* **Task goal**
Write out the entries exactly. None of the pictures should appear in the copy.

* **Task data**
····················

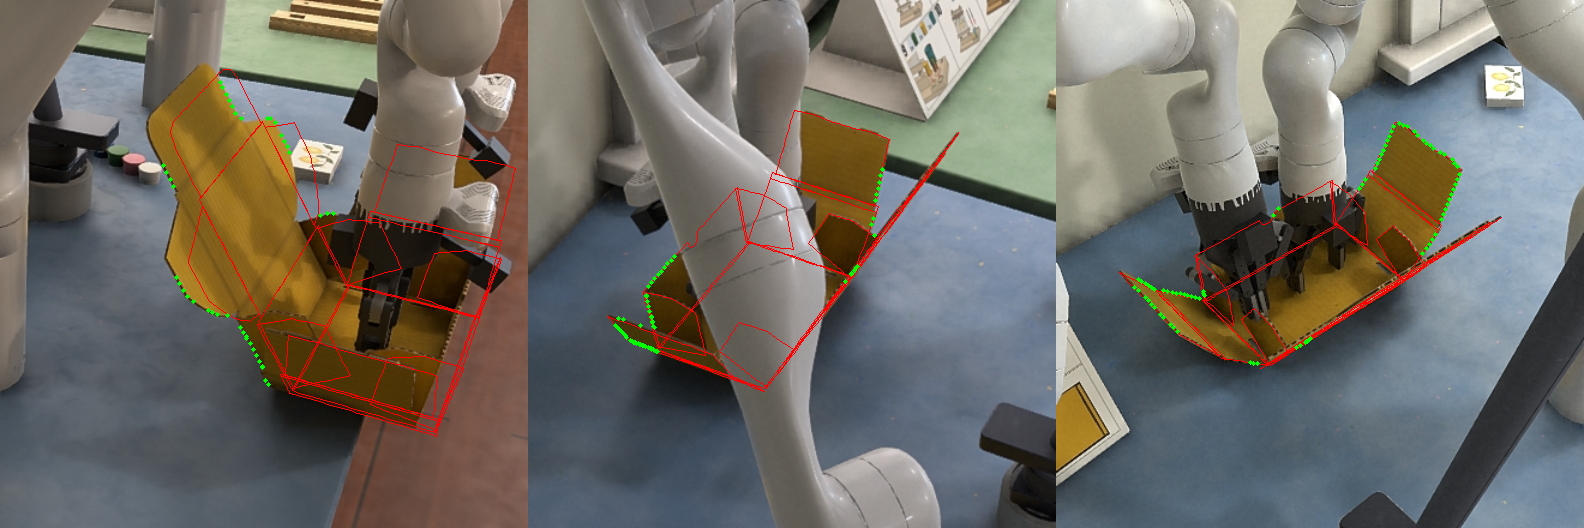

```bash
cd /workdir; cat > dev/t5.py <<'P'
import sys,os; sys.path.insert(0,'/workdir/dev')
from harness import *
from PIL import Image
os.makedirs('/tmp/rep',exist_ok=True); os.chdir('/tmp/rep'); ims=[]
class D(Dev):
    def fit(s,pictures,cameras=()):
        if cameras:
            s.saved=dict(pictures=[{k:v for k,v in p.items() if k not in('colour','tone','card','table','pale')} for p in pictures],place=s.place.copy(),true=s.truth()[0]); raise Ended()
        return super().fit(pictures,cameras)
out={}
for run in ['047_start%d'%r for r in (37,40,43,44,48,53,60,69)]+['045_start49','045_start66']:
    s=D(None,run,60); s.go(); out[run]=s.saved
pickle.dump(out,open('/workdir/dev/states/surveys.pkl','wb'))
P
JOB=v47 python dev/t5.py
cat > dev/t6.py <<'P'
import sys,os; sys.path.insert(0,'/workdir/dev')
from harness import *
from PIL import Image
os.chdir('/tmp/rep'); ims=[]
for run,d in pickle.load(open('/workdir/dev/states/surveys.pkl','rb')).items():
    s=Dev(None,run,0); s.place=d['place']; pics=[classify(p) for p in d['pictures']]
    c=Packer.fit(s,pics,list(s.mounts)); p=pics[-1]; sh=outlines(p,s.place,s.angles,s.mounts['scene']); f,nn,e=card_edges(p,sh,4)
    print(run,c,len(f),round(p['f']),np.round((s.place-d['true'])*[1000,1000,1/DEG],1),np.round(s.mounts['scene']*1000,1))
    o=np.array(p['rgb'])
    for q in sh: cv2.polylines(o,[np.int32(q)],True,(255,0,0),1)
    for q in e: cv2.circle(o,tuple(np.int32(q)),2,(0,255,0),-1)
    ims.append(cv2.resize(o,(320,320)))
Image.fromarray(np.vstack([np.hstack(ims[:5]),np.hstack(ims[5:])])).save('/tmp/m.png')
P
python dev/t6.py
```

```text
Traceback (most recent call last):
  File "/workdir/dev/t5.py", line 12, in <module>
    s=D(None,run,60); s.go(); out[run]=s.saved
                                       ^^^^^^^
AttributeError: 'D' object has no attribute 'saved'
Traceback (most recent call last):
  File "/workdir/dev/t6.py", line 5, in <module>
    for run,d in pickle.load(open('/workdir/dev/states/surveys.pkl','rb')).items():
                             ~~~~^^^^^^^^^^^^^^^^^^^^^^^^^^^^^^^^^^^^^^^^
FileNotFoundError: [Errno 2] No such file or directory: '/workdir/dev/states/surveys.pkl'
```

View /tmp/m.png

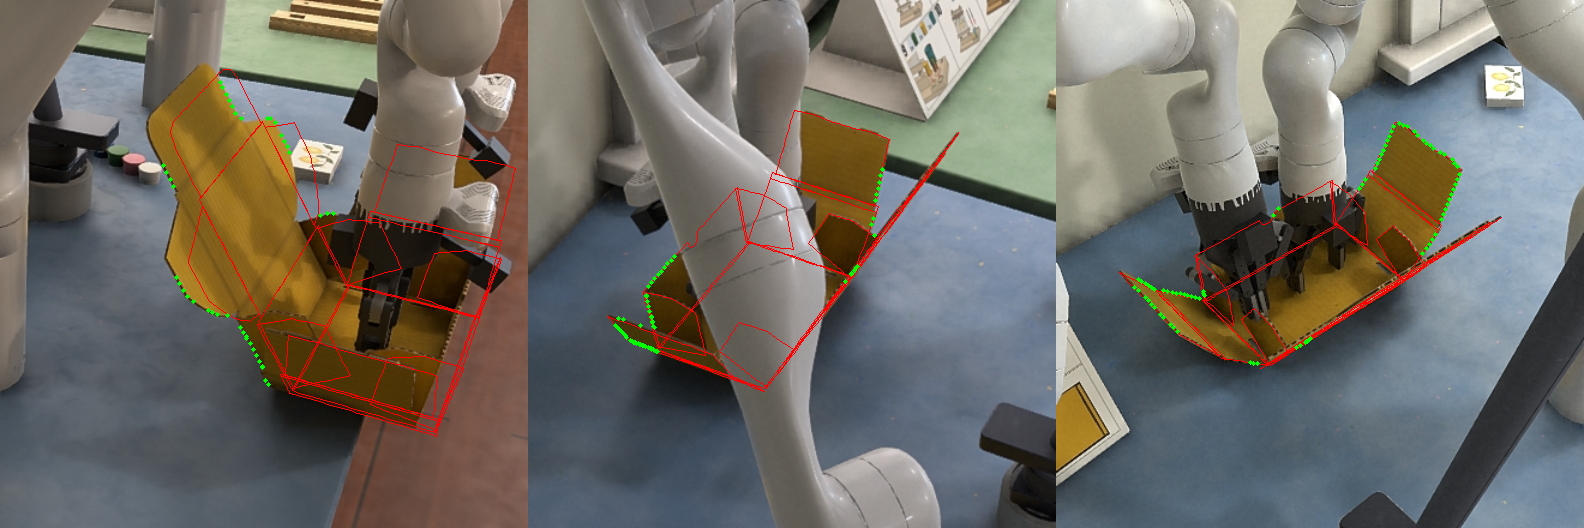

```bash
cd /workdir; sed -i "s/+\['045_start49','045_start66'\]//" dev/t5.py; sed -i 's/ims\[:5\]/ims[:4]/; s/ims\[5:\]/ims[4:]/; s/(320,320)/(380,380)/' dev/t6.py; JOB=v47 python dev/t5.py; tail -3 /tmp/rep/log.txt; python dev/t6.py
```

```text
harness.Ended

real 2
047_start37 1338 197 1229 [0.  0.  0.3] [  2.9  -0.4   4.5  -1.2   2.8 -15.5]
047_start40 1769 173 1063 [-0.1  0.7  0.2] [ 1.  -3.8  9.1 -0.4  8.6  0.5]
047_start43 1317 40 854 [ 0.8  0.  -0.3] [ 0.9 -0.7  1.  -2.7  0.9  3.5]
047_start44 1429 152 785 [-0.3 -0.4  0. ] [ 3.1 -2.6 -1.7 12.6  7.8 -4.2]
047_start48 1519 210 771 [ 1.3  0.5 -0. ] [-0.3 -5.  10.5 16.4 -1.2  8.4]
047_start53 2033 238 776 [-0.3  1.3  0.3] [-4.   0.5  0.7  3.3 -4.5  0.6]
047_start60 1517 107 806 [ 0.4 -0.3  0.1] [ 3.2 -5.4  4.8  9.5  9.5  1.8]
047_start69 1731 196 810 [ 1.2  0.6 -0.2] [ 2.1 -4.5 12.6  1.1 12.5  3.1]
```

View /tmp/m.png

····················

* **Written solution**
```bash
cd /workdir; cat > dev/t5.py <<'P'
import sys,os; sys.path.insert(0,'/workdir/dev')
from harness import *
from PIL import Image
os.makedirs('/tmp/rep',exist_ok=True); os.chdir('/tmp/rep'); ims=[]
class D(Dev):
    def fit(s,pictures,cameras=()):
        if cameras:
            s.saved=dict(pictures=[{k:v for k,v in p.items() if k not in('colour','tone','card','table','pale')} for p in pictures],place=s.place.copy(),true=s.truth()[0]); raise Ended()
        return super().fit(pictures,cameras)
out={}
for run in ['047_start%d'%r for r in (37,40,43,44,48,53,60,69)]+['045_start49','045_start66']:
    s=D(None,run,60); s.go(); out[run]=s.saved
pickle.dump(out,open('/workdir/dev/states/surveys.pkl','wb'))
P
JOB=v47 python dev/t5.py
cat > dev/t6.py <<'P'
import sys,os; sys.path.insert(0,'/workdir/dev')
from harness import *
from PIL import Image
os.chdir('/tmp/rep'); ims=[]
for run,d in pickle.load(open('/workdir/dev/states/surveys.pkl','rb')).items():
    s=Dev(None,run,0); s.place=d['place']; pics=[classify(p) for p in d['pictures']]
    c=Packer.fit(s,pics,list(s.mounts)); p=pics[-1]; sh=outlines(p,s.place,s.angles,s.mounts['scene']); f,nn,e=card_edges(p,sh,4)
    print(run,c,len(f),round(p['f']),np.round((s.place-d['true'])*[1000,1000,1/DEG],1),np.round(s.mounts['scene']*1000,1))
    o=np.array(p['rgb'])
    for q in sh: cv2.polylines(o,[np.int32(q)],True,(255,0,0),1)
    for q in e: cv2.circle(o,tuple(np.int32(q)),2,(0,255,0),-1)
    ims.append(cv2.resize(o,(320,320)))
Image.fromarray(np.vstack([np.hstack(ims[:5]),np.hstack(ims[5:])])).save('/tmp/m.png')
P
python dev/t6.py
```

```text
Traceback (most recent call last):
  File "/workdir/dev/t5.py", line 12, in <module>
    s=D(None,run,60); s.go(); out[run]=s.saved
                                       ^^^^^^^
AttributeError: 'D' object has no attribute 'saved'
Traceback (most recent call last):
  File "/workdir/dev/t6.py", line 5, in <module>
    for run,d in pickle.load(open('/workdir/dev/states/surveys.pkl','rb')).items():
                             ~~~~^^^^^^^^^^^^^^^^^^^^^^^^^^^^^^^^^^^^^^^^
FileNotFoundError: [Errno 2] No such file or directory: '/workdir/dev/states/surveys.pkl'
```

View /tmp/m.png


```bash
cd /workdir; sed -i "s/+\['045_start49','045_start66'\]//" dev/t5.py; sed -i 's/ims\[:5\]/ims[:4]/; s/ims\[5:\]/ims[4:]/; s/(320,320)/(380,380)/' dev/t6.py; JOB=v47 python dev/t5.py; tail -3 /tmp/rep/log.txt; python dev/t6.py
```

```text
harness.Ended

real 2
047_start37 1338 197 1229 [0.  0.  0.3] [  2.9  -0.4   4.5  -1.2   2.8 -15.5]
047_start40 1769 173 1063 [-0.1  0.7  0.2] [ 1.  -3.8  9.1 -0.4  8.6  0.5]
047_start43 1317 40 854 [ 0.8  0.  -0.3] [ 0.9 -0.7  1.  -2.7  0.9  3.5]
047_start44 1429 152 785 [-0.3 -0.4  0. ] [ 3.1 -2.6 -1.7 12.6  7.8 -4.2]
047_start48 1519 210 771 [ 1.3  0.5 -0. ] [-0.3 -5.  10.5 16.4 -1.2  8.4]
047_start53 2033 238 776 [-0.3  1.3  0.3] [-4.   0.5  0.7  3.3 -4.5  0.6]
047_start60 1517 107 806 [ 0.4 -0.3  0.1] [ 3.2 -5.4  4.8  9.5  9.5  1.8]
047_start69 1731 196 810 [ 1.2  0.6 -0.2] [ 2.1 -4.5 12.6  1.1 12.5  3.1]
```

View /tmp/m.png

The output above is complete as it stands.